La mañana del concierto, los componentes de Radio Futura dieron una rueda de prensa. No sé por qué, estuve allí. Al contrario que Eric Burdon, los Radio Futura vivían sus mejores momentos. Escuela de calor sonaba por todas partes. Los hermanos Auserón aparecieron, se sentaron y pidieron un bloody mary. Luego miraron a los periodistas con las gafas de sol puestas, como si les molestase la luz de la mañana. Tuve la sensación de estar ante dos personas que nunca habían cometido errores, o que al menos habían conseguido vivir como si nunca los hubieran cometido. Y entonces alguien le preguntó a Santiago Auserón qué pensaba de Eric Burdon, que iba a ser su telonero aquella noche. Y Auserón -lo recuerdo bien- se irguió en el asiento y respondió que aquello era una vergüenza. "Nosotros deberíamos ser los teloneros de Eric Burdon, y no al revés. Este hombre es el autor de San Franciscan Nights. ¿Os parece poco?"
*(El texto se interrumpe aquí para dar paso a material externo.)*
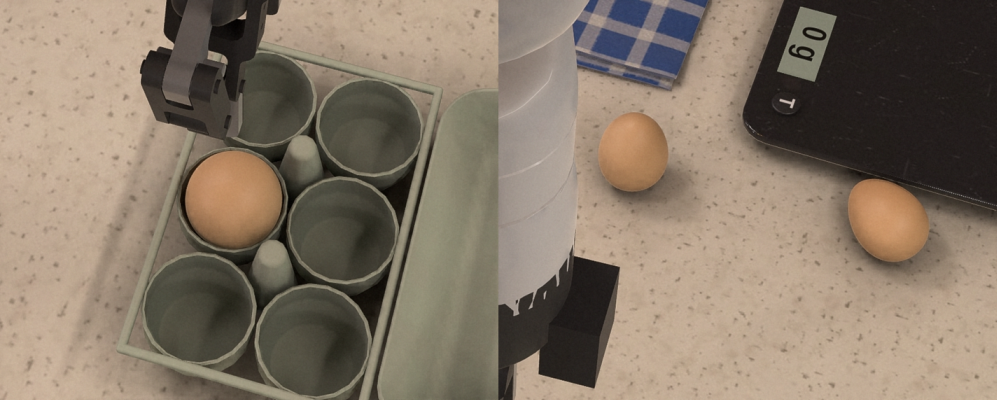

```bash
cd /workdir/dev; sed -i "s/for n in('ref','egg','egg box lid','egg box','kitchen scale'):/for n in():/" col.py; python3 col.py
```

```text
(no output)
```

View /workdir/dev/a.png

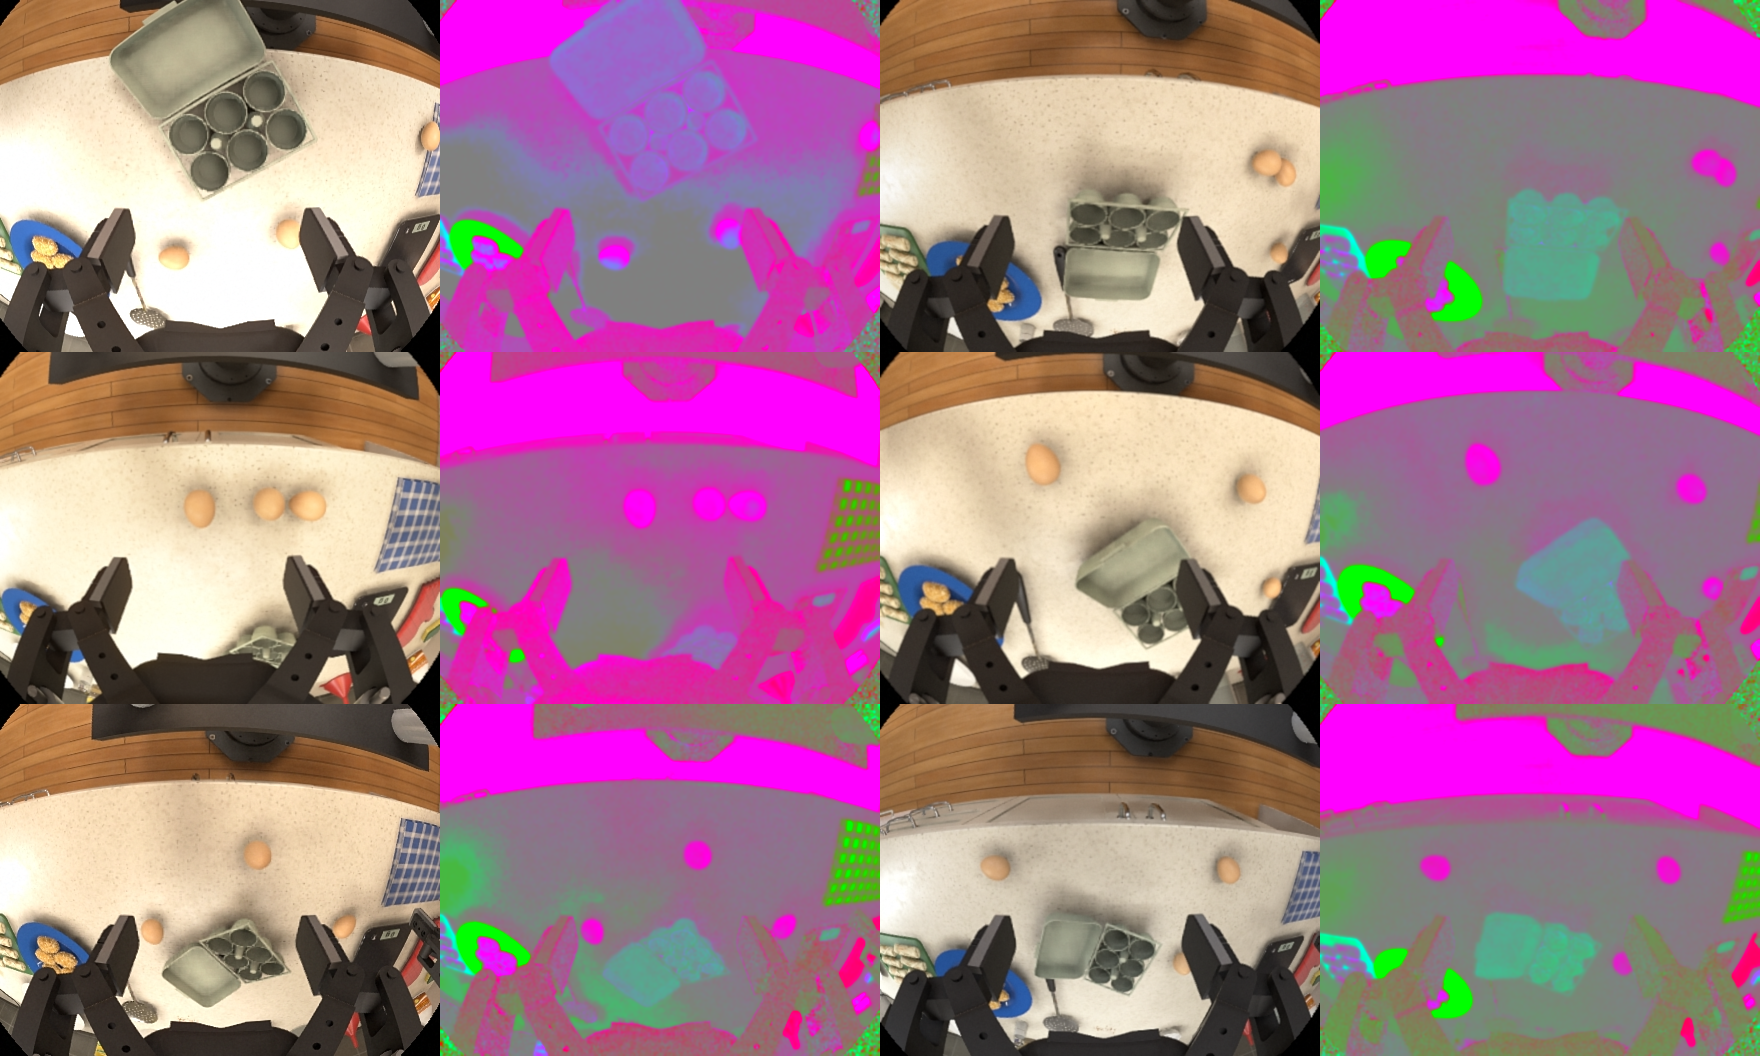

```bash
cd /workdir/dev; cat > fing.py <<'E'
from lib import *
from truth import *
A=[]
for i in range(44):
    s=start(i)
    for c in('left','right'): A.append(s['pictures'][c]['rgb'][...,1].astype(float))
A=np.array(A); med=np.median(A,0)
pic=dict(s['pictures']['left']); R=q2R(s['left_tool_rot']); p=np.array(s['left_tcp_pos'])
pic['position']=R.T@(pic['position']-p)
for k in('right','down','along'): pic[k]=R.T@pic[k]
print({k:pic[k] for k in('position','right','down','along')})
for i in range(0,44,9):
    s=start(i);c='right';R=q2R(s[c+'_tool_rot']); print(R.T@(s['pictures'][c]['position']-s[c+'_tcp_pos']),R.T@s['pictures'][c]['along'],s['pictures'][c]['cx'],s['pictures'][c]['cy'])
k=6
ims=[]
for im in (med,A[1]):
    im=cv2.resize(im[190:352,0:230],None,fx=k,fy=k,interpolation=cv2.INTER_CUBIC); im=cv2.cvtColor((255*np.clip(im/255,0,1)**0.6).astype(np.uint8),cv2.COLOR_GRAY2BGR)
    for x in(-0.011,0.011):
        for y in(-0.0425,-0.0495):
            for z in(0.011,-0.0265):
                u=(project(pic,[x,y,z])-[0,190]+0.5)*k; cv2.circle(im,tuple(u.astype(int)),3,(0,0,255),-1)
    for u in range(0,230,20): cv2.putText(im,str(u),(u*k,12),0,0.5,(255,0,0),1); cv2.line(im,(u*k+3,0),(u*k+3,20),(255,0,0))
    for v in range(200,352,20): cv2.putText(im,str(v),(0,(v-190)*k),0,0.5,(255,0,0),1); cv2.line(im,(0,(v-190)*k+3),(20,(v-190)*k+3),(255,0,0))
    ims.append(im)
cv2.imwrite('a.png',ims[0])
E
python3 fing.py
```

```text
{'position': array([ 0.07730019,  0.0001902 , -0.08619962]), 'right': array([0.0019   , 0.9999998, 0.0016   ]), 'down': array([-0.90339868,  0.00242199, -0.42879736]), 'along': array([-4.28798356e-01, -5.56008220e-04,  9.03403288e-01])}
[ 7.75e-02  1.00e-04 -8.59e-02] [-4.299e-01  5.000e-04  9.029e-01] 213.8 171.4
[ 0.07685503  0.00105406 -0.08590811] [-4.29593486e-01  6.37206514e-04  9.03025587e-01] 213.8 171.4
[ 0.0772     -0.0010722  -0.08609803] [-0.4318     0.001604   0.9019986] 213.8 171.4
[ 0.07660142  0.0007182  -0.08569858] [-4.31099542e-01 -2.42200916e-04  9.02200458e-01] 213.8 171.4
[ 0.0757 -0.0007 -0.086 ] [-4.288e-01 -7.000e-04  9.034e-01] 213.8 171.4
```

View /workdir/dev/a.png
Me pregunto si hoy sería posible una grandeza como la que demostró Santiago Auserón aquella mañana. Supongo que sí, sobre todo entre la gente anónima, pero hay que reconocer que esa magnanimidad ha desaparecido casi por completo de nuestra vida pública. Pensemos en artistas y en políticos, siempre enfangados en sus pequeñas mezquindades y siempre pendientes de sus egos ciclópeos. Para ser magnánimo hay que estar muy seguro de uno mismo, pero sin engañarse sobre lo que uno ha hecho. Hay que saber si uno se arriesgó o no, si uno fue demasiado precavido o demasiado temerario, o si nunca se cayó porque nunca se atrevió a volar alto. Un ser generoso -es decir, una persona grande de verdad- no puede engañarse ni engañar a los demás. Esa es la primera ley de la vida.

Pienso en Santiago Auserón y en Eric Burdon cada vez que veo a Zapatero y a Rajoy. ¿Por qué no pueden llegar a un acuerdo de gobierno? ¿Por qué parecen incapaces de dar la más mínima prueba de generosidad? ¿Por qué no reconocen que alguna vez se han equivocado? ¿Y por qué nunca admiten que el otro tal vez pueda tener razón? Son preguntas que me hago. Y que de momento se quedan sin respuesta.